Kim Jong Il was placed in safety in Manchuria by his father during the Korean War. After attending a pilot's training college in East Germany for two years, he graduated (1963) from Kim Il-sung University. He served in numerous routine posts in the KWP until becoming his father's secretary. He worked closely with his father in the 1967 party purge and then was assigned several important jobs. Kim was appointed in September 1973 to the powerful position of party secretary in charge of organization, propaganda, and agitation.

Kim was officially designated his father's successor in October 1980, was given command of the armed forces in 1990–91, and held high-ranking posts on the Central Committee, the Politburo, and the Party Secretariat. When Kim Il-sung died of a heart attack in 1994, Kim Jong Il became North Korea's de facto leader. He was named chairman of the KWP in October 1997, and in September 1998 he formally assumed the nation's highest post. Since the position of president had been eliminated by the Supreme People's Assembly, which reserved for Kim Il-sung the posthumous title of “eternal president,” the younger Kim was reelected chairman of the National Defense Commission, an office whose powers were expanded.
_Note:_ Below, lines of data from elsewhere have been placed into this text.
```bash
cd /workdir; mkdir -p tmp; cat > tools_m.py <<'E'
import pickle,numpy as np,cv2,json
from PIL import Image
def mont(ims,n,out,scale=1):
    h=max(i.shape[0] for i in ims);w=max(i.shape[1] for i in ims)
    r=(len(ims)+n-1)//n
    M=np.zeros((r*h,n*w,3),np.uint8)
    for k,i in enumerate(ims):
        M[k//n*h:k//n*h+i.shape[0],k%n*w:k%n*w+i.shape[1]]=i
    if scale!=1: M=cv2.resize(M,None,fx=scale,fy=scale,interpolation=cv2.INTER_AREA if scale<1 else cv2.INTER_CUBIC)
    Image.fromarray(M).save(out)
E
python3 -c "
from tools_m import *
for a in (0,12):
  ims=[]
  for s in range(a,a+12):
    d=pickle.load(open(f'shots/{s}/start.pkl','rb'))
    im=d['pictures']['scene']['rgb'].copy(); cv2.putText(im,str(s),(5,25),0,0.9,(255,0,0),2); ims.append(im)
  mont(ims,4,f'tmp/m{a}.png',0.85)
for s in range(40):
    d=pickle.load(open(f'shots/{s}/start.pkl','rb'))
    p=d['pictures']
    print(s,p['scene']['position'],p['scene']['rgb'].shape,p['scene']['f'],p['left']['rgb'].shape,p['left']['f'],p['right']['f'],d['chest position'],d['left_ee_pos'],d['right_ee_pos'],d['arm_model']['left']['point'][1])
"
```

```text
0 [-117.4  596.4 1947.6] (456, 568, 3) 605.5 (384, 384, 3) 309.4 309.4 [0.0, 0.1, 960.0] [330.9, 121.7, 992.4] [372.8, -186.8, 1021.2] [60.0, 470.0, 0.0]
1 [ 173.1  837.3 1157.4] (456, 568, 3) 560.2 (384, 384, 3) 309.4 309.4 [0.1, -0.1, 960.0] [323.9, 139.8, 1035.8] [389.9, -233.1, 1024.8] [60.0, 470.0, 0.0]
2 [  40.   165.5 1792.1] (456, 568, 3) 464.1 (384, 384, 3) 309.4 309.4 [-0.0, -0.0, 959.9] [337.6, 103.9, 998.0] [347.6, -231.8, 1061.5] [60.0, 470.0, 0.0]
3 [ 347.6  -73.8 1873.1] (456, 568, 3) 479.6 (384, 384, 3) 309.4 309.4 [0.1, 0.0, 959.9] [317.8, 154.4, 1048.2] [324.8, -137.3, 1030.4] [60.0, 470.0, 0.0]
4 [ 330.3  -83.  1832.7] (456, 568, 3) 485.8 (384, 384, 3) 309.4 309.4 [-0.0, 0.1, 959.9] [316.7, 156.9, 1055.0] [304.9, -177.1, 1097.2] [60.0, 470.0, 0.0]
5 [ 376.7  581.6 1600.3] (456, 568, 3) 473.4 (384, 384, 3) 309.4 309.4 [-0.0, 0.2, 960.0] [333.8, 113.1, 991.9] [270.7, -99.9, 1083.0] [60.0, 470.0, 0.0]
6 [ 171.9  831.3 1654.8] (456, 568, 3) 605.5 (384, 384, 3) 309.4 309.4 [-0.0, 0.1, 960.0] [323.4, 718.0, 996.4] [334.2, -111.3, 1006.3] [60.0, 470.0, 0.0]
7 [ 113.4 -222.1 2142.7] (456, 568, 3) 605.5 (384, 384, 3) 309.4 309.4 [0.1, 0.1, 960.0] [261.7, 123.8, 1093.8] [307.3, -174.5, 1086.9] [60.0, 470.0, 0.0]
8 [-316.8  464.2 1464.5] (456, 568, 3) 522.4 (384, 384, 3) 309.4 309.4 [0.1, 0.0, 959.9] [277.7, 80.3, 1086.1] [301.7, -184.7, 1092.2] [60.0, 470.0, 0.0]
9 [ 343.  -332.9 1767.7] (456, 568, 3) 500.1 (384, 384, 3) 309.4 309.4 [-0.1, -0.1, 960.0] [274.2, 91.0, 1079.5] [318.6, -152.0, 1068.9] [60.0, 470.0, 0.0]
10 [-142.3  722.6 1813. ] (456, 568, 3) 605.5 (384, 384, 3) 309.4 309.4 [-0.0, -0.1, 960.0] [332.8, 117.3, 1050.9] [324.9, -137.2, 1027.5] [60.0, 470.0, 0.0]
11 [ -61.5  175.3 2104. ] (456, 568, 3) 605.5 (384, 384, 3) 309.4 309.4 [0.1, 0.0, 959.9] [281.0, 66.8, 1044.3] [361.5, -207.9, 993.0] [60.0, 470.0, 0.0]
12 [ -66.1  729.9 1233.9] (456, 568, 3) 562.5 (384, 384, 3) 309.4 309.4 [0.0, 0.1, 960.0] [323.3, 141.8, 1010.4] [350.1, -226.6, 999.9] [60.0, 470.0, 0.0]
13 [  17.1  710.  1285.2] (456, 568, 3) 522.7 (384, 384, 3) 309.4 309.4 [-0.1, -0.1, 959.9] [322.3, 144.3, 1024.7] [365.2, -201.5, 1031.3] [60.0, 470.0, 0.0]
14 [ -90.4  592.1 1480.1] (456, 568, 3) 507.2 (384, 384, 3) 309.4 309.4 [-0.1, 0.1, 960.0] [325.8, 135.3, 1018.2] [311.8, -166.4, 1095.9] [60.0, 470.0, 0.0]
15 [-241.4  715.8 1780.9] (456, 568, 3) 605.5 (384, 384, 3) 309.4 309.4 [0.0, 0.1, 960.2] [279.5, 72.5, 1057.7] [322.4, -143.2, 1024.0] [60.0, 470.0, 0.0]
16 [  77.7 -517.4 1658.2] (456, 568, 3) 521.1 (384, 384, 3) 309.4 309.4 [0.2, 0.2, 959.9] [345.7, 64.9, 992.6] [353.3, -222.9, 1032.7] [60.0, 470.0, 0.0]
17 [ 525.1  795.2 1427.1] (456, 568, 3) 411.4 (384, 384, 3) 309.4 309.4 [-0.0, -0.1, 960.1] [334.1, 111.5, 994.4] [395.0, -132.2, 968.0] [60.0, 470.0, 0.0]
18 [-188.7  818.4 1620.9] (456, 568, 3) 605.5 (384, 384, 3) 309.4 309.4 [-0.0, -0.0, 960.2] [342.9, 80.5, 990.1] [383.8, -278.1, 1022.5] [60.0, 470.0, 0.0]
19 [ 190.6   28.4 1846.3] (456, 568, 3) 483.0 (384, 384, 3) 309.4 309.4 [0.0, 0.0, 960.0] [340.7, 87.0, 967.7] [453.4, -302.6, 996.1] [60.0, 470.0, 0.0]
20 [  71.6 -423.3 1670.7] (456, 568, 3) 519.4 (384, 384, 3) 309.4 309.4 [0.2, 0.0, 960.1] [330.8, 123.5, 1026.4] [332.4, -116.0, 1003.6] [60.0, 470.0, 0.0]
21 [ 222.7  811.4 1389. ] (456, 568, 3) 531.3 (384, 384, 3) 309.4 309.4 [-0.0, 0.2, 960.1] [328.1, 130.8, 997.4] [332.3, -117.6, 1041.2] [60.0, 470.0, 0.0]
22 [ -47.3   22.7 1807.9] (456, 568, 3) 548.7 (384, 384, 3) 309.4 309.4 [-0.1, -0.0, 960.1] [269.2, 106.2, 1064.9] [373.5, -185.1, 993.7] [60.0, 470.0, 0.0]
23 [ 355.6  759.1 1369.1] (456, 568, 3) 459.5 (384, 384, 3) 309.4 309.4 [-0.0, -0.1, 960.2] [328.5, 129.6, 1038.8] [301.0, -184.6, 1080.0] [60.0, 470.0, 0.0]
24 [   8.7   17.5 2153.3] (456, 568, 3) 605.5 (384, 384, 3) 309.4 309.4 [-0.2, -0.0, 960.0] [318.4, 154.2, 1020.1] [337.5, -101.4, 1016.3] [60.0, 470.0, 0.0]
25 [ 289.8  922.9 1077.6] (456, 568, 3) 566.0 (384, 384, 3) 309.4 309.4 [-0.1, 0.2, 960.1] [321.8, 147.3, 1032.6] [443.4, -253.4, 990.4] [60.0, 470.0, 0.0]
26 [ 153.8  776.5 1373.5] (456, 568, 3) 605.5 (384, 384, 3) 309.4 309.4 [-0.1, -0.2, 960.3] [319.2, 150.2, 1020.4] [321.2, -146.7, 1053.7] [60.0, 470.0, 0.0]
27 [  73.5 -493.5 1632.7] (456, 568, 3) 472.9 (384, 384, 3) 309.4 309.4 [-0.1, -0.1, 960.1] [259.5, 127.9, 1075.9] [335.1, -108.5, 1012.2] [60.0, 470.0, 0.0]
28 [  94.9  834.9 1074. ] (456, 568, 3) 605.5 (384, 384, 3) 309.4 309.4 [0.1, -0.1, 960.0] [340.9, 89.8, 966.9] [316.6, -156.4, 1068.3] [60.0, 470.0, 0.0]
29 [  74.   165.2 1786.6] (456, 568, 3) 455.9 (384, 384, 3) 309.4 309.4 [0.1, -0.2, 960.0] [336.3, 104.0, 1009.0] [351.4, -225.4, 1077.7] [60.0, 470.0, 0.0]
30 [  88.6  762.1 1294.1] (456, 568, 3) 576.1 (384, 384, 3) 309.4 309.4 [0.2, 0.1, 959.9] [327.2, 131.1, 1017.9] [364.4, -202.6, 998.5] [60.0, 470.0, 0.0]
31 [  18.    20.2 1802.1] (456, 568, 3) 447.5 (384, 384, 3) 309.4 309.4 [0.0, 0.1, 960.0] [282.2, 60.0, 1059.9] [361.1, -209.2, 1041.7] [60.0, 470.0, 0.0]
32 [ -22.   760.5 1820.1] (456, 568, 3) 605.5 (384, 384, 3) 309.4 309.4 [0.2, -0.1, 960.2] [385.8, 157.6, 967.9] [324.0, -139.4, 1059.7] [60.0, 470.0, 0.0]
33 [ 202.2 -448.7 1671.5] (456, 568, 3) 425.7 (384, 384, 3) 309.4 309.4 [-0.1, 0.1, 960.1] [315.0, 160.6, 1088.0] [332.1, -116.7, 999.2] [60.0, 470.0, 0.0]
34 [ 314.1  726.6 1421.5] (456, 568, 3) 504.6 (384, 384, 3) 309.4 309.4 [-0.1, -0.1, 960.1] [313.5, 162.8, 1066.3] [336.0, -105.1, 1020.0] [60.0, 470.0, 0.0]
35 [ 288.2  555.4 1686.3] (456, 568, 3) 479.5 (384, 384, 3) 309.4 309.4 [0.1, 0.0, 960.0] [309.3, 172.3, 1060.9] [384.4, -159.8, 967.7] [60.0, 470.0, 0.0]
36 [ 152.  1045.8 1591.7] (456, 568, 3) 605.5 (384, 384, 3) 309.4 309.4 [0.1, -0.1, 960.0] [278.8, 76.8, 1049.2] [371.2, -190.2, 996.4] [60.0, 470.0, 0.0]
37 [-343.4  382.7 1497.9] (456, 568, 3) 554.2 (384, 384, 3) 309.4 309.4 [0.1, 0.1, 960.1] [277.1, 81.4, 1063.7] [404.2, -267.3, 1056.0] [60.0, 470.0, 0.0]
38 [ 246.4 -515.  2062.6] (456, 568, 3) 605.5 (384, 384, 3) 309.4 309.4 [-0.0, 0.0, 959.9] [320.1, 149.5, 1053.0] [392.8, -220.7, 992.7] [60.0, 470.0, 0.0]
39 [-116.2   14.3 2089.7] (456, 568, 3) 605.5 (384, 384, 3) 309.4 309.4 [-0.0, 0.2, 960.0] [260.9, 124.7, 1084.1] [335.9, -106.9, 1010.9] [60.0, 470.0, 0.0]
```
With his country facing a struggling economy and a famine, Kim offered signs that he would support reform, particularly with regard to North Korea's long-standing policy of isolationism. Throughout the late 1990s and early 2000s, Kim sought to improve ties with a number of countries. He halted testing of a long-range missile in 1999 after the United States agreed to ease its economic sanctions against North Korea, and in June 2000 Kim met with South Korean leader Kim Dae Jung. In what was the first summit between leaders of the two countries, an agreement was reached to pursue reunification. Ties were also established with Australia and Italy. Relations with the United States, however, deteriorated in 2002, when President George W. Bush characterized Kim's regime as part of an “axis of evil” (along with Iran and Iraq). The following year Kim announced that North Korea was pulling out of the Nuclear Non-proliferation Treaty and planning on developing nuclear weapons. The move was widely seen as a negotiating tactic to secure economic aid and a nonaggression pact from the United States. A series of talks was subsequently held, but little progress was made.